The sessions that I looked forward to the most even before I arrived in San Francisco were those related to interpreting ethics, which was the theme of the panel discussion for the Interpreting Division this year. Interpreting ethics is my current research interest. I learned a lot from the panelists, Helen Eby, Milena Calderari-Waldron, Robyn Dean, Christina Helmerichs, and Marina Waters. In Dr. Robyn Dean’s sessions, she deconstructed the notion of the interpreter’s “role” and differentiated the use of the term in sociology and applied ethics. This was very new and insightful, since the interpreter’s role is always the center of discussion regarding the quality of interpreting services, where different metaphors of roles are often used to assess an interpreter’s performance. I had a pleasant short conversation with Dr. Dean afterwards and mentioned to her my questionnaire about interpreters’ decision making processes. She was interested and offer a few words of encouragement. The ATA annual meeting offered a great bridge for young scholars like myself to reach out to established scholars and learn from them.
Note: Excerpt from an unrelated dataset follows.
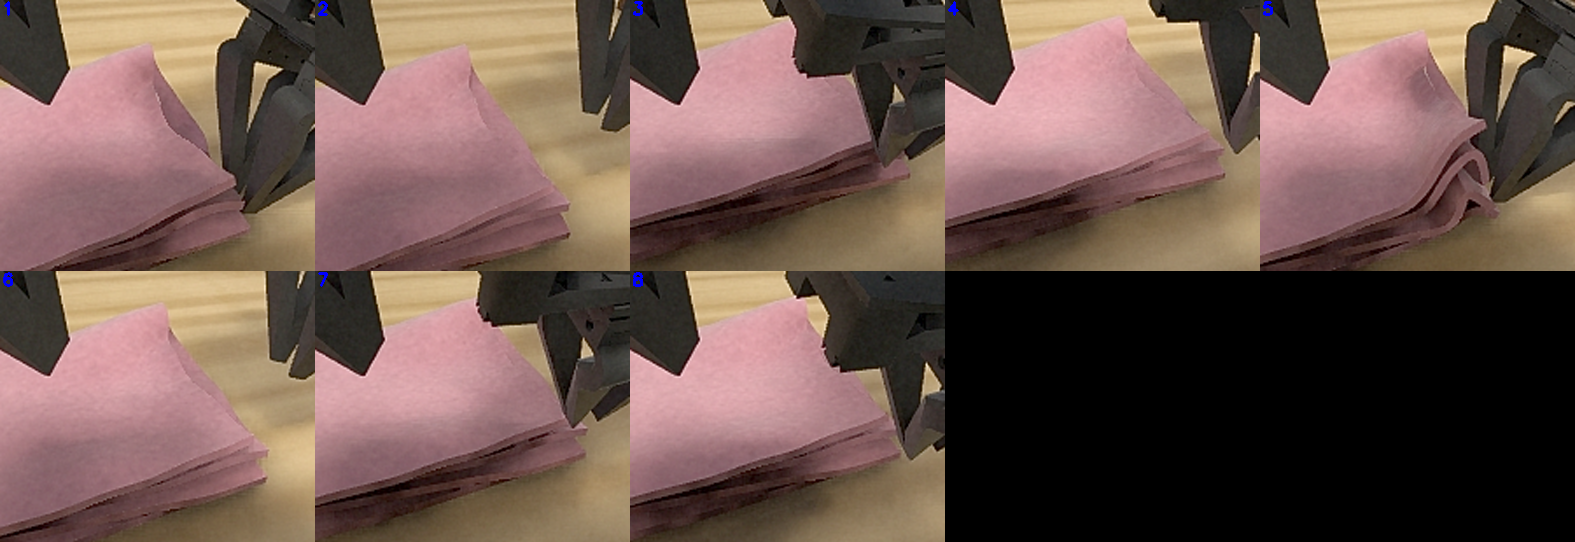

Time always flies when you’re having fun. In the end, I departed San Francisco feeling extremely grateful. I’m grateful to Farah, whose advice was like a life jacket for newbies to navigate the oceans of opportunities and insight at the conference; to Yifang and Lilian, with whom I braved the air-tight schedule without suffocating as we were bombarded with new information. I’m grateful to all the speakers in the different sessions that painted the picture of a new and promising world of translation and interpreting. Finally, I’m grateful to the conference organizers and volunteers, who produced a successful event, united us for the 57th time, and reminded us that as translators and interpreters, though we are invisible most of the time, we are important, and we do not stand alone.


Author bio

Mia YinMingyue Yin is an assistant professor and Ph.D candidate at Sichuan University in China. She is also a visiting scholar at the Department of Communication Arts at the University of Wisconsin-Madison. Her research interest is in Translation/Interpreting Studies and Language Communication. She is currently working on her doctoral research project, “Interpreter’s Decision Making and Ethics”. Mingyue is also a certified Chinese/English Interpreter through the Chinese Accreditation Test for Translators and Interpreters (CATTI).